Domingo, 14 de agosto. Cuando me desperté por la mañana y contemplé desde la ventana la ciudad de San Francisco —con sus almacenes, sus torres y campanarios; sus juzgados, teatros y hospitales; sus diarios; sus profesiones atendidas por gente competente; sus fortalezas y sus faros, sus muelles y su puerto con clíperes de mil toneladas, más numerosos que los que acogen hoy Londres o Liverpool—, convertida en una de las capitales de la República Americana, y en el único emporio de un nuevo mundo, el Pacífico recién despertado; cuando miré hacia el otro lado de la bahía, hacia el este, y descubrí una hermosa ciudad en el fértil y boscoso litoral de la Contra Costa, y vapores de todos los tamaños, transbordadores de la Contra Costa, y grandes cargueros y paquebotes dirigiéndose a todos los lugares de la gran bahía y de sus ríos tributarios dejando un largo penacho de humo en el horizonte; cuando vi todo esto, y pensé en lo que en otro tiempo había visto aquí, y en lo que me rodeaba ahora, no creía estar con los pies en la realidad, o que fuera verdad lo que veía, y me sentí como el que se mueve en «mundos no realizados».

No podía quejarme de falta de lugares de culto. Los católicos tienen un arzobispo, una catedral y cinco o seis iglesias: francesas, alemanas, españolas e inglesas; los episcopalianos un obispo, una catedral y tres iglesias; los metodistas y presbiterianos tienen tres o cuatro cada uno; además, están los congregacionistas, los anabaptistas y los unitarios, aparte de otros credos.
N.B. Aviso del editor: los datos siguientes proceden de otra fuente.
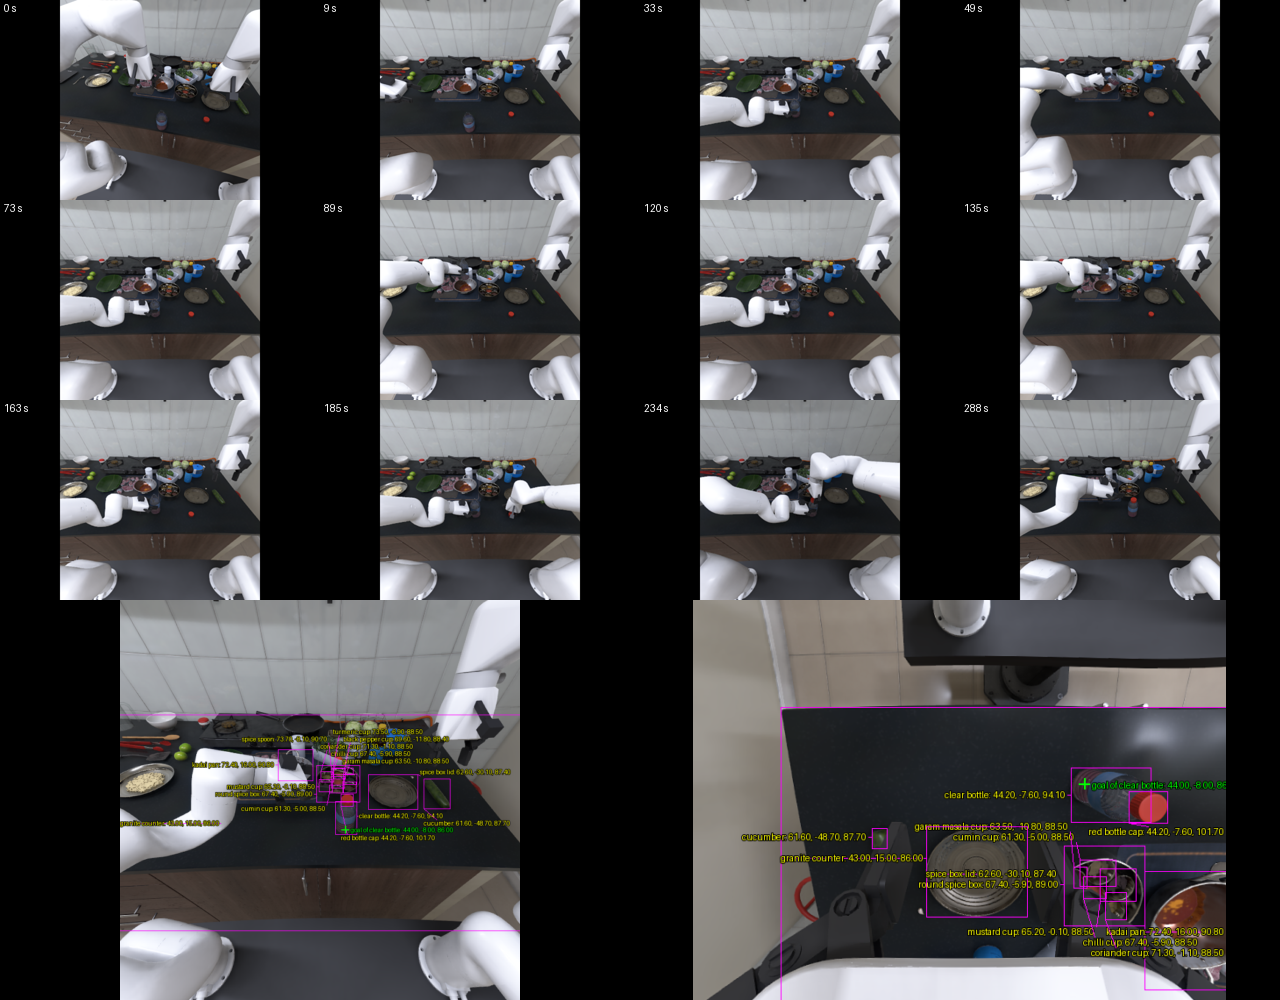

De camino a mi iglesia me encontré con dos compañeros de estudios de Harvard que estaban en un portal, uno era abogado y el otro profesor, y quedamos en vernos más tarde. Poco más allá topé con otro de Harvard, un individuo listo y estudioso, dotado de talento y buen humor, que me invitó a desayunar con él en un restaurante francés: era soltero y de los que se levantan tarde los domingos. Le pedí que me indicara la dirección de la iglesia del Obispo Kip. Vaciló, me miró con embarazo, y me confesó que había cosas de las que no estaba al tanto, pero en un intento desesperado por ayudarme, me señaló un edificio de madera que había al principio de la calle, y que cualquiera podía ver que no era lo que yo le preguntaba, y que resultó ser una capilla anabaptista africana. Sin embargo conocía multitud de lugares interesantes, y buena parte de lo que disfruté en mi visita lo debo a sus atenciones.